House is certain that the disease is smallpox, coming immediately to the same diagnosis as the crew. The family is quarantined, the girl and father, being especially compromised, are put in an isolation room, and the team administers the smallpox vaccine to the two.

As soon as the tell-tale blisters begin to appear, the CDC is called per protocol and institutes a lockdown. As the lockdown is occurring, the team discovers a rash on the girl's armpits inconsistent with smallpox, causing House to change his diagnosis.

Dr. Dave Broda, the CDC official overseeing the case, blocks House's team from contact with the patients to make a new diagnosis, so they turn to the only other evidence they have: the captain's logs from the wrecked slave vessel. House enlists the aid of a translator, a Dutch webcam stripper he finds on the internet.

Based on the information in the logs, House is reconfirmed in his opinion that the girl does not have smallpox. House attempts to lie to get his team into the room to test his hypothesis, but is stopped. Masters, although unable to closely examine the patient, notices that the girl lacks the characteristic pustules that would be expected from smallpox.

Meanwhile, the boy's father begins to develop smallpox symptoms as well, but more characteristic symptoms. House is confounded as to why it appears that the girl does not have smallpox after all, but her father does. He concludes that the father contracted the disease from the smallpox vaccine they gave him. Unbeknownst to them, the father's immune system has been compromised by the return of his kidney cancer (which had been in remission).

House demands they administer the treatment for the smallpox variola. When Broda refuses, House risks his own life by entering the containment room and administers the treatment to save the patient. However, the father does not respond to the medication and dies. House figures now that the disease was likely smallpox after all, and also realizes that he has consequently exposed himself.

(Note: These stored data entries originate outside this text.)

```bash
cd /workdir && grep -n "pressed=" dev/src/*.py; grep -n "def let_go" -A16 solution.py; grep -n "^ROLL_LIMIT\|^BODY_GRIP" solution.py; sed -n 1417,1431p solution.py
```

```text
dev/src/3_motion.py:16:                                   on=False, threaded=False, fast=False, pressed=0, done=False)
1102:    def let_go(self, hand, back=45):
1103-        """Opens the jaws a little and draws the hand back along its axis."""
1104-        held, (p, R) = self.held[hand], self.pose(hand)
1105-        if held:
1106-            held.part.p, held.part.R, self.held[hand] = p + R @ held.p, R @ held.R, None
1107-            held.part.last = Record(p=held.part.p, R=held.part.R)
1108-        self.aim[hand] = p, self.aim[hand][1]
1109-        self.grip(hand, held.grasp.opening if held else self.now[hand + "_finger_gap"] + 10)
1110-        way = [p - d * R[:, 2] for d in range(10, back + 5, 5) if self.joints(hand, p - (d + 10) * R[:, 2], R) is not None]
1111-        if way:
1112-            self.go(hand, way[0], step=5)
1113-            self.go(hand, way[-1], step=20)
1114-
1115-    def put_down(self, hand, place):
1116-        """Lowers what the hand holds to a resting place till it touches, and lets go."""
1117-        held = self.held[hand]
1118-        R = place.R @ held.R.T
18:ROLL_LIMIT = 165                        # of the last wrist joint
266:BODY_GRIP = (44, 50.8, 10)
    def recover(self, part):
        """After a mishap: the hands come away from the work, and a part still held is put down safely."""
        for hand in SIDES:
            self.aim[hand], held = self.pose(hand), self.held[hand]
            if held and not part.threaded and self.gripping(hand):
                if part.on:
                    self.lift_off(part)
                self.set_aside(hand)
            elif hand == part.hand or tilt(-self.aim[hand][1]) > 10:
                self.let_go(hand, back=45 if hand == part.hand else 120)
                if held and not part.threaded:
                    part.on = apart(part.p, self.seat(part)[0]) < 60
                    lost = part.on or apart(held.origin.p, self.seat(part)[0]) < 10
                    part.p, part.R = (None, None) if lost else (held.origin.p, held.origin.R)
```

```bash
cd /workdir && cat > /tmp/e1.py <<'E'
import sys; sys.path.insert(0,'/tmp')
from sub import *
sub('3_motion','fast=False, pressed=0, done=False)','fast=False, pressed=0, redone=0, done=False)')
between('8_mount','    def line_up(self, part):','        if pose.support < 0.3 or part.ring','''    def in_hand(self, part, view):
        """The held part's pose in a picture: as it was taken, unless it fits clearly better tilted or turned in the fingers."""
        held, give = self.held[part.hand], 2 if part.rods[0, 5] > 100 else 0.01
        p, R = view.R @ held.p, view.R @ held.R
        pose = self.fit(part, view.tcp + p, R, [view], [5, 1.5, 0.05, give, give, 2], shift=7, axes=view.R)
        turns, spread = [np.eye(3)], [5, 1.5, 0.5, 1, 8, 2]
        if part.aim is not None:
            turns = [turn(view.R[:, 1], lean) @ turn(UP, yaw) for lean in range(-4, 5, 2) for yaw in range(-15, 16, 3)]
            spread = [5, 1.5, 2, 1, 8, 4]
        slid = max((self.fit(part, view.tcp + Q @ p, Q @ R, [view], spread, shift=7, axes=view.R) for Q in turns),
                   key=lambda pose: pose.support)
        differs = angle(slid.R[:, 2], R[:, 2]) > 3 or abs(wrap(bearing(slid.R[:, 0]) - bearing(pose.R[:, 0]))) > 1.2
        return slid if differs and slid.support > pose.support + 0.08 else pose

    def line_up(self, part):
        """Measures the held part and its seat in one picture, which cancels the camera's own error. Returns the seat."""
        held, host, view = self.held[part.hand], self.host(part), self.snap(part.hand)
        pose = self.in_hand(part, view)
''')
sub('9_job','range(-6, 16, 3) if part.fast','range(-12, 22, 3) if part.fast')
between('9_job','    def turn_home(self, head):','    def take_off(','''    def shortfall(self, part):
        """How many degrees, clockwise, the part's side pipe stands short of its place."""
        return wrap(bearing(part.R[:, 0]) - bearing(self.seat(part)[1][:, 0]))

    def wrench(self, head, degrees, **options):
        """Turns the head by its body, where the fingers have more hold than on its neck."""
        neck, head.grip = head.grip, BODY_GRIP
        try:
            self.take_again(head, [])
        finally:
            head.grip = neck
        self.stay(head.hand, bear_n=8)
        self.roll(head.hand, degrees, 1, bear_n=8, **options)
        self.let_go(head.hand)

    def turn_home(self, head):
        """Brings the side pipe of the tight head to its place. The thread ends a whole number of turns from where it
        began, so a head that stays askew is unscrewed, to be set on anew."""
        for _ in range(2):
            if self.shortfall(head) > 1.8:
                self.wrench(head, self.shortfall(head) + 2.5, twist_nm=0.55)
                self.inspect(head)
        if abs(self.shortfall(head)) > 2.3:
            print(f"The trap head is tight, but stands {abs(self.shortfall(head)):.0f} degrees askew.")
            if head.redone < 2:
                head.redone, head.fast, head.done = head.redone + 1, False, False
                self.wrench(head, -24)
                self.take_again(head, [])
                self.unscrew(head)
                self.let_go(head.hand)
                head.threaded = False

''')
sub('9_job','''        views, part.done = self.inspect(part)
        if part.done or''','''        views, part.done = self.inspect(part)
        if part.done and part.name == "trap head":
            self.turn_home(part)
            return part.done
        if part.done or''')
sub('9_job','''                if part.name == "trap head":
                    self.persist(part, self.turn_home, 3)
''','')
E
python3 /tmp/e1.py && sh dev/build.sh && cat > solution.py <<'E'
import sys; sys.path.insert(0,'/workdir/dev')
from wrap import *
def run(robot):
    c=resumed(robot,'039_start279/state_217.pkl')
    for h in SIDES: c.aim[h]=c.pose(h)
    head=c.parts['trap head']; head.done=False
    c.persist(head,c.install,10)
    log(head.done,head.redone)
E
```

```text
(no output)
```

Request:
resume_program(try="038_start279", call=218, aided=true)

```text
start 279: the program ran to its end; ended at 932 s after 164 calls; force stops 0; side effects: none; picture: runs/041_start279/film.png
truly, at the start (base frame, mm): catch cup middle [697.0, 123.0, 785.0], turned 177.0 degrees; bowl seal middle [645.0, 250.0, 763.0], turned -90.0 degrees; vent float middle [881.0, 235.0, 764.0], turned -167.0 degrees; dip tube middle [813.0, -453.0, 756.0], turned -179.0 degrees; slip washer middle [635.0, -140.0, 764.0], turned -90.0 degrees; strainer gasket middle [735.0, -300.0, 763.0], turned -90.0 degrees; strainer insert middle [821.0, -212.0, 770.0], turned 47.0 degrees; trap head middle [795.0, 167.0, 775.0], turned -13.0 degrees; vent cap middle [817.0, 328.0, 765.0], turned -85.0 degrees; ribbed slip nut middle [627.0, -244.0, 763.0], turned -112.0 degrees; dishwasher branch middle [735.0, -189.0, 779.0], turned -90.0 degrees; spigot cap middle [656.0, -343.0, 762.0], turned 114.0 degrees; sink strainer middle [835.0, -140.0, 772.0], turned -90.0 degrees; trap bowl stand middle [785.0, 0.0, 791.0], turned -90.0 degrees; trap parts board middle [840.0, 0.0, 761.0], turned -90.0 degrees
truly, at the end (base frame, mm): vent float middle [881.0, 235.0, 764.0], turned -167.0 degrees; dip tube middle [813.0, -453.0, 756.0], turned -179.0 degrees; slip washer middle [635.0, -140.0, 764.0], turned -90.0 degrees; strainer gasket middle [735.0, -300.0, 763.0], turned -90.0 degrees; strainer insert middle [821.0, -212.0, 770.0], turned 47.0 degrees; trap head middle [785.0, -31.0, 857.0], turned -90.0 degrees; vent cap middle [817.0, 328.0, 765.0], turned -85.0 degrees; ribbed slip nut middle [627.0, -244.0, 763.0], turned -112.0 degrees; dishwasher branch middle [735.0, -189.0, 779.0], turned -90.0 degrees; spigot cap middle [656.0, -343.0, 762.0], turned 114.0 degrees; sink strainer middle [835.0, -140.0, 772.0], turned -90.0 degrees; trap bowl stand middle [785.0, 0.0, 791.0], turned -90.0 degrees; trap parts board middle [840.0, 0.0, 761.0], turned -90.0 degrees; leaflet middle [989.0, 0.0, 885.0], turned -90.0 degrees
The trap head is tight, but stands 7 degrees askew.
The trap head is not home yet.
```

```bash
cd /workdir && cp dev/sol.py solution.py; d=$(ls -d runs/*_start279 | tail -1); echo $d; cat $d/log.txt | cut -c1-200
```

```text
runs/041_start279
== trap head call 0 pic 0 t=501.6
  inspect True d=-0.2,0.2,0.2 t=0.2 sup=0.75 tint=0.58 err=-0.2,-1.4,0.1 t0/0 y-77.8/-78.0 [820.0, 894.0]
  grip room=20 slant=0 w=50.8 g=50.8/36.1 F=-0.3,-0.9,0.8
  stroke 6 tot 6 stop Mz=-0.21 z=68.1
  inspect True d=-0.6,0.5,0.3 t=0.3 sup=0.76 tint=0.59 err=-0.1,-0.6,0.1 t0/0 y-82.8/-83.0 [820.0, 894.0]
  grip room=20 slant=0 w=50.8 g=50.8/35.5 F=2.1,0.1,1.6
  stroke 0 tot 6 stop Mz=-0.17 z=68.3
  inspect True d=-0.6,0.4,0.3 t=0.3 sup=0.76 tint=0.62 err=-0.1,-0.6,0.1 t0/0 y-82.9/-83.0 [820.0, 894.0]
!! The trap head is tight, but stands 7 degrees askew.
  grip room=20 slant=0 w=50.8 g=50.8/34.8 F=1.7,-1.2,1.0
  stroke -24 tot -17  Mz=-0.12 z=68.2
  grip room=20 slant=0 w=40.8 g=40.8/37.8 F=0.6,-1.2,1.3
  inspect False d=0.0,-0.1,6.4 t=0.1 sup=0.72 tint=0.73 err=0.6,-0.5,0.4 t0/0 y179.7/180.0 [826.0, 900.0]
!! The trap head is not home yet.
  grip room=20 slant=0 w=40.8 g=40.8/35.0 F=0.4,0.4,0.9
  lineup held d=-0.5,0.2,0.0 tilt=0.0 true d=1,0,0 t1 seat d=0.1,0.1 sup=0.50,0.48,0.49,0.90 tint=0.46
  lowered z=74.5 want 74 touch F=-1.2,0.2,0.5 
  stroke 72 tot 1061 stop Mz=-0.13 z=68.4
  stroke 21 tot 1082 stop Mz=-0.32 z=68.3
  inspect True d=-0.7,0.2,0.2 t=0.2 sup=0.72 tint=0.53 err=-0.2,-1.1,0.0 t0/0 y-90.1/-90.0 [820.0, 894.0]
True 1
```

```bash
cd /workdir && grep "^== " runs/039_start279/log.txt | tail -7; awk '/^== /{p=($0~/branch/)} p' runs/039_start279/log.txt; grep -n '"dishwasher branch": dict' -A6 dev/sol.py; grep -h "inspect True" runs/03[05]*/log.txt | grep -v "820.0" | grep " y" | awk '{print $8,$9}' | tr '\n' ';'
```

The rest of the team is despondent, but Masters returns to the journal in desperate search for another diagnosis. She notes that a cat on the ship had lost all his fur and then died, strong evidence for rickettsialpox, a disease easily treatable with antibiotics. Masters tasks House with searching the father's body for eschars. When House successfully spots eschars on the body, Broda orders that the daughter be treated with doxycycline, saving her life.

In a subplot, Wilson and Sam reexamine their relationship while treating a young chemotherapy patient whose mother gets locked outside of the hospital during the lockdown. House and Cuddy also face relationship difficulties after Cuddy discovers House lied to her in "Office Politics" in order to administer an unconventional treatment of Hepatitis C (an injection of Hepatitis A) to a patient.

== Critical response ==
The A.V. Club gives this episode a score of B−.